The Social Security office experience took over two hours but in the end it was totally worth it because I got the loveliest compliment and officially became American.
Let me sum up.
First I stood in front of the mirror and introduced myself to myself in a variety of ways.
"Hi! I'm Odette!"
"Nice to meet you! I'm Sadie."
"My name's Willoughby."
And I just felt foolish. It felt like when I put on very bright lipstick or a serious suit and hose and conservative shoes. When I would go to conferences with a whole lot of Men in Suits in Finance and I'd try to act normal and not blurt out weird shit.
In other words, I just didn't feel like me. Plus, I like the LJ. It is me.
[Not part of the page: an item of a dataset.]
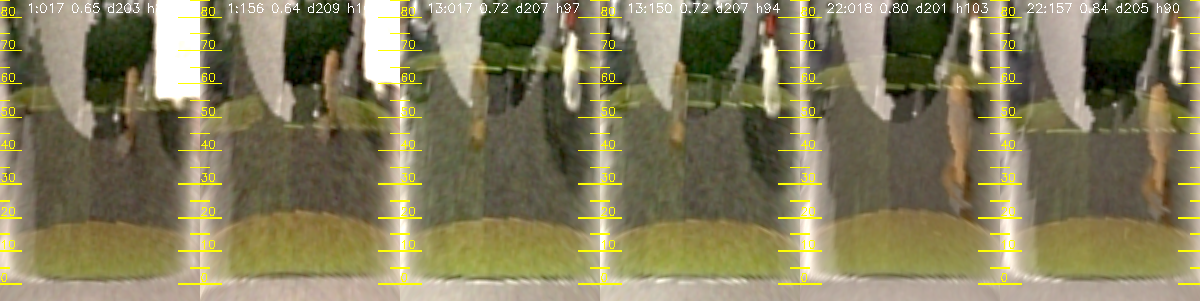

In the end, I couldn't let go of that.
(Also, Nick had started writing emails addressing me with names like Clothilde Nighthawk and such, and I was quite sure that even if I got to a place where I felt normal with a new name, I'd be living with names like Barmela Shoefoot for the rest of my life.)
So I decided to get rid of my middle name, keep Lisa and Jordan, and add Nick'slastname.
So I marched off to the Social Security office, waited for two hours (reading - without guilt - all the while!) and then this lovely young woman called my name.
I told her I was worried that too much time had gone by since my marriage and she assured me that people often take years, and it was no problem.
She was very pleasant and smiley and after looking at my paperwork she burst out with, "Wow! You look amazing! I hope I look as great as you when I'm your age!"
Flattery will pretty much get you everywhere with me. Perhaps you know this? I'm not proud of the fact, but it is true.
Anyway, I told her that she looked like she was a teenager, although obviously she was old enough to be working, so I was certain she'd look amazing in her 40s. Also: wear sunscreen.
At which point she asked me if I had (no!, such big regret) because looking at me she wouldn't think I was even 30.
I told her she'd just made my year.
And by the way, what was her name again? Because maybe I'd just go ahead and change my name to that instead.
I jest.
You have to bring proof of U.S. citizenship, and so I had my passport with me. She asked where I was born (India, which it says inside).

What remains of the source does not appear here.